There are other opinions I could bring up for more nuanced cases, but generally I look at those 3 options. Know that there are longstanding experts in the accessibility world who have made some serious cases against many of the most common tooltip designs. It's worth at least reading up on those as well to get a sense of your design justification here.

cscheid commented 5 months ago

Thanks for the input, and it all makes sense.

Unfortunately, we need to navigate this somewhat carefully on our end because we have a long-standing policy of not regressing or removing existing behavior. I want to ensure we do the right thing wrt a11y, but we need to think carefully about how to go about it.

frankelavsky commented 5 months ago

Oh, absolutely understand that. I figured that if I was going to chime in, I'd just let you know the whole suite of it.

I am not sure what tooltips do presently for you and what would be considered breaking/regression, but I'd at least consider making tooltips optionally skippable in some way but easy to access when needed.

cscheid commented 5 months ago

I'd at least consider making tooltips optionally skippable

That's already possible to do by adding the following to your yaml front matter:

citations-hover: false
footnotes-hover: false
crossrefs-hover: false
frankelavsky commented 5 months ago

So in the case when tooltips are present, screen reader users are able to skip them?

cscheid commented 5 months ago

So in the case when tooltips are present, screen reader users are able to skip them?

No: those options disable the rendering of the tooltips entirely. Your question of how to skip them is the question I posed at this comment just above, to which Dom and you responded. So now I'm a bit confused at what your point is.

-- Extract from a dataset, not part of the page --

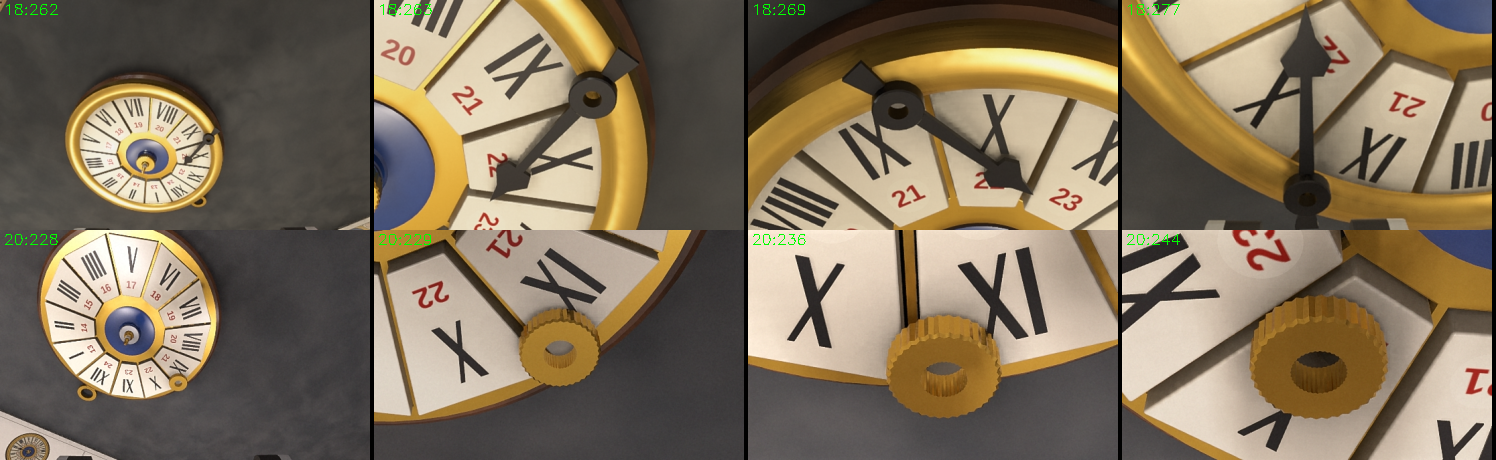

frankelavsky commented 5 months ago

Sure, I was just reiterating that even if you don't want to regress, I would consider adding an option to make tooltips optionally skippable even when they are rendered. As in, don't hide them from screen readers entirely, but allow SRs to access them outside of their primary navigation path. Apologies that I've just complicated things.

domoritz commented 5 months ago

That sounds like the best solution to me. Make it so that tooltips are not in the primary navigation path for screen reader users but so that they can navigate to them.

cscheid commented 5 months ago

Make it so that tooltips are not in the primary navigation path for screen reader users but so that they can navigate to them.

What does that mean concretely in terms of the DOM structure?